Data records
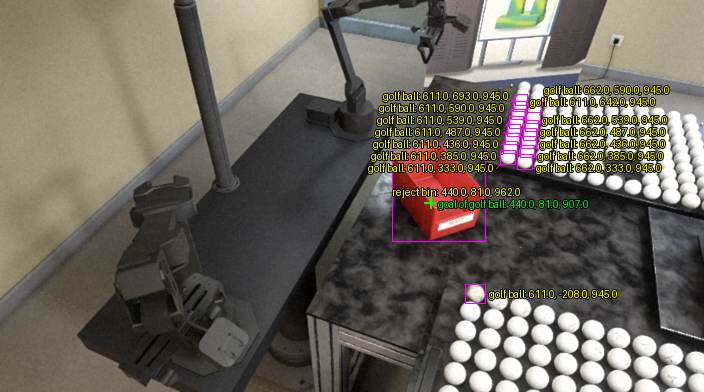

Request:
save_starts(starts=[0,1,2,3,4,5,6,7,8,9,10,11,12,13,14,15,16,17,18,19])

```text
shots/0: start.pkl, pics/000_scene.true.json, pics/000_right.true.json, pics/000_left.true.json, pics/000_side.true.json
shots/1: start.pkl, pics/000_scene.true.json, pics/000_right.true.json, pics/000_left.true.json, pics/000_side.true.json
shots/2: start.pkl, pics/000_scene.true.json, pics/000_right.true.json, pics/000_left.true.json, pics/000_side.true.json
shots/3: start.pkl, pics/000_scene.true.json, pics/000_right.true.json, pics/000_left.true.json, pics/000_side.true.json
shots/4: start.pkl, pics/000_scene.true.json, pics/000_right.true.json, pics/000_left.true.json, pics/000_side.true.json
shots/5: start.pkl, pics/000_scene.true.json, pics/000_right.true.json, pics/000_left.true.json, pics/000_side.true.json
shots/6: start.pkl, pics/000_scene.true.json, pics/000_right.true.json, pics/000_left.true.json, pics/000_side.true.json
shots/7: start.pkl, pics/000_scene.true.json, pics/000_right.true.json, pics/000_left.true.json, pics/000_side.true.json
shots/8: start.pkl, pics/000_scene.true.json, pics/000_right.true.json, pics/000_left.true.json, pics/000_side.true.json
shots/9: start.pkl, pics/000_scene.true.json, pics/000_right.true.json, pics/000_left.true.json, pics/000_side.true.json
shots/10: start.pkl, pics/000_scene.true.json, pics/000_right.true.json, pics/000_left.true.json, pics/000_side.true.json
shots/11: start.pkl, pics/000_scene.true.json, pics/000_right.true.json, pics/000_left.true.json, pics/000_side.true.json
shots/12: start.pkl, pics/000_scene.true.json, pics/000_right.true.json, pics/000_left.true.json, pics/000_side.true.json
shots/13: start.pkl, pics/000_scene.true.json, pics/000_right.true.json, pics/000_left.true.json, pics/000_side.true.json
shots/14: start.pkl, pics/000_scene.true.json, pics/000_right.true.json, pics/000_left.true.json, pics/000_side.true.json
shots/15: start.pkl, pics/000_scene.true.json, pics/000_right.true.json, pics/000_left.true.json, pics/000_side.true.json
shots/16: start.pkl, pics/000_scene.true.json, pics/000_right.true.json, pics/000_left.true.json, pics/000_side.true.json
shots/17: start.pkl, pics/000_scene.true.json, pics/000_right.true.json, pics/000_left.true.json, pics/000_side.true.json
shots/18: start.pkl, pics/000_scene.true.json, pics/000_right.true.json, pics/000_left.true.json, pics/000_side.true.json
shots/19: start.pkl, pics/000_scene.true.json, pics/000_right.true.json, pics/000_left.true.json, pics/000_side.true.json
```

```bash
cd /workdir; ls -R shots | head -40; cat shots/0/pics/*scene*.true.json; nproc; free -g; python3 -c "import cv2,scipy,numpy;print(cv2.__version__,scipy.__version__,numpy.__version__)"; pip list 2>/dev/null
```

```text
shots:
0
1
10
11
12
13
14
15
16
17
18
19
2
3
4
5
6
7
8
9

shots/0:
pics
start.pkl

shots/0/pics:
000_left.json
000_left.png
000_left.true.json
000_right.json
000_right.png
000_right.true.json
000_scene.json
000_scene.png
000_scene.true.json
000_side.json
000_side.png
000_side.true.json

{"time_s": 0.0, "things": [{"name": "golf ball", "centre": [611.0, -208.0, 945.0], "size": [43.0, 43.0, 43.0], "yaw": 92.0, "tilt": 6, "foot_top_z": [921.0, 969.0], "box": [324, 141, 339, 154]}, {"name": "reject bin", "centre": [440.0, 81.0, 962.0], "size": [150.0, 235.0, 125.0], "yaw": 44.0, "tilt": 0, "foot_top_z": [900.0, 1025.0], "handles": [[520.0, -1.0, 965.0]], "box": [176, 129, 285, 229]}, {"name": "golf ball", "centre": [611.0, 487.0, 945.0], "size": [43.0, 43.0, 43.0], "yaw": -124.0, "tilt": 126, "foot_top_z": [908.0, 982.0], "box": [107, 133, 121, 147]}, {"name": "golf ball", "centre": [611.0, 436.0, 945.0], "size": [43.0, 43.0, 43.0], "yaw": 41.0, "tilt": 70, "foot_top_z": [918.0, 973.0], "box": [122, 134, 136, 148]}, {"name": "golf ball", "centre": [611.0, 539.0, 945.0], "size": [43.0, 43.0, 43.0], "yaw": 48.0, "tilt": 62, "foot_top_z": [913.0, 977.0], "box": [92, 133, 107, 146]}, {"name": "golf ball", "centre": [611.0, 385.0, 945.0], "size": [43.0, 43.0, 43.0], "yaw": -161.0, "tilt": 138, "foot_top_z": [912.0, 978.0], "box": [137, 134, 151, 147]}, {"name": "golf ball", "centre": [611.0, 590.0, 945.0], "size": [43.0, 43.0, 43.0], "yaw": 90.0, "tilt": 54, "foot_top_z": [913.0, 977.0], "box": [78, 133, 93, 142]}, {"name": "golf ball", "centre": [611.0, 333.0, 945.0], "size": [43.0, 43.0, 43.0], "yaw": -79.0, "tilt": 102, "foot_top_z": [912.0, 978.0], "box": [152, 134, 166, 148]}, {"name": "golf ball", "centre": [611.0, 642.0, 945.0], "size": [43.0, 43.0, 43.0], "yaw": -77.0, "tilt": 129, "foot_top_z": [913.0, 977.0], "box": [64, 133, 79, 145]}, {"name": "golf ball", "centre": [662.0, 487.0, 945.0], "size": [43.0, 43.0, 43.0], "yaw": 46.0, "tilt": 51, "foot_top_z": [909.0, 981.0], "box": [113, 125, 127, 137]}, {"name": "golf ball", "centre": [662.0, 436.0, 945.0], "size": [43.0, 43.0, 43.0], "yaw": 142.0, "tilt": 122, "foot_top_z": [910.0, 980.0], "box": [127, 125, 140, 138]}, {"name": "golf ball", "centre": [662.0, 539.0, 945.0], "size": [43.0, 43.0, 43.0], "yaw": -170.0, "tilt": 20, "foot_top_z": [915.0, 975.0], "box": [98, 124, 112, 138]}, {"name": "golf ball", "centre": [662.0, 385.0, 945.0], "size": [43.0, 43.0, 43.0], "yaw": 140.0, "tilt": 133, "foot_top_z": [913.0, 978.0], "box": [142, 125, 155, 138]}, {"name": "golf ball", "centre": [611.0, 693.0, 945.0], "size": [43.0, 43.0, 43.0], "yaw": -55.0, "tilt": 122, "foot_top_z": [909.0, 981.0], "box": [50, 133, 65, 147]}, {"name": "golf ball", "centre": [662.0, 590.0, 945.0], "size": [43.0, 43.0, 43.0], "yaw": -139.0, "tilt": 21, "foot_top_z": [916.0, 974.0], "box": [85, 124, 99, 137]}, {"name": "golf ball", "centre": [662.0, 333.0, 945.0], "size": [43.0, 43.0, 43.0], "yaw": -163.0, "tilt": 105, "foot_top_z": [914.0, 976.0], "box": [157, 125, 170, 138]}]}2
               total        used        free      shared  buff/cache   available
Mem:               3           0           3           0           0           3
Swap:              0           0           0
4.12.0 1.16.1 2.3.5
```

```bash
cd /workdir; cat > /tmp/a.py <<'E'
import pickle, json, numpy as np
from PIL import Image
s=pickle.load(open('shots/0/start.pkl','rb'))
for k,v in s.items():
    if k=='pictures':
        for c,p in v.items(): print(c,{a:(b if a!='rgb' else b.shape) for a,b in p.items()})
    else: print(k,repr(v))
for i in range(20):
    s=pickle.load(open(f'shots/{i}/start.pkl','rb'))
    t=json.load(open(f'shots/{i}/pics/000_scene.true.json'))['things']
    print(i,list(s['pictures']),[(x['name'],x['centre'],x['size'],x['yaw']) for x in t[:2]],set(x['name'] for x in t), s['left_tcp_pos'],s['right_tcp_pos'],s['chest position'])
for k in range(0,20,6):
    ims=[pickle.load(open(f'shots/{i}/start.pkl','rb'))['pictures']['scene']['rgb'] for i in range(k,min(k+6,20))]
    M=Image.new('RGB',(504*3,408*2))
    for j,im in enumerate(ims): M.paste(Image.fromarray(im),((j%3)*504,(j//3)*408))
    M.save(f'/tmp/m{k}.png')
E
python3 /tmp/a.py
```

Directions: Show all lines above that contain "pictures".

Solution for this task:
    if k=='pictures':
    print(i,list(s['pictures']),[(x['name'],x['centre'],x['size'],x['yaw']) for x in t[:2]],set(x['name'] for x in t), s['left_tcp_pos'],s['right_tcp_pos'],s['chest position'])
    ims=[pickle.load(open(f'shots/{i}/start.pkl','rb'))['pictures']['scene']['rgb'] for i in range(k,min(k+6,20))]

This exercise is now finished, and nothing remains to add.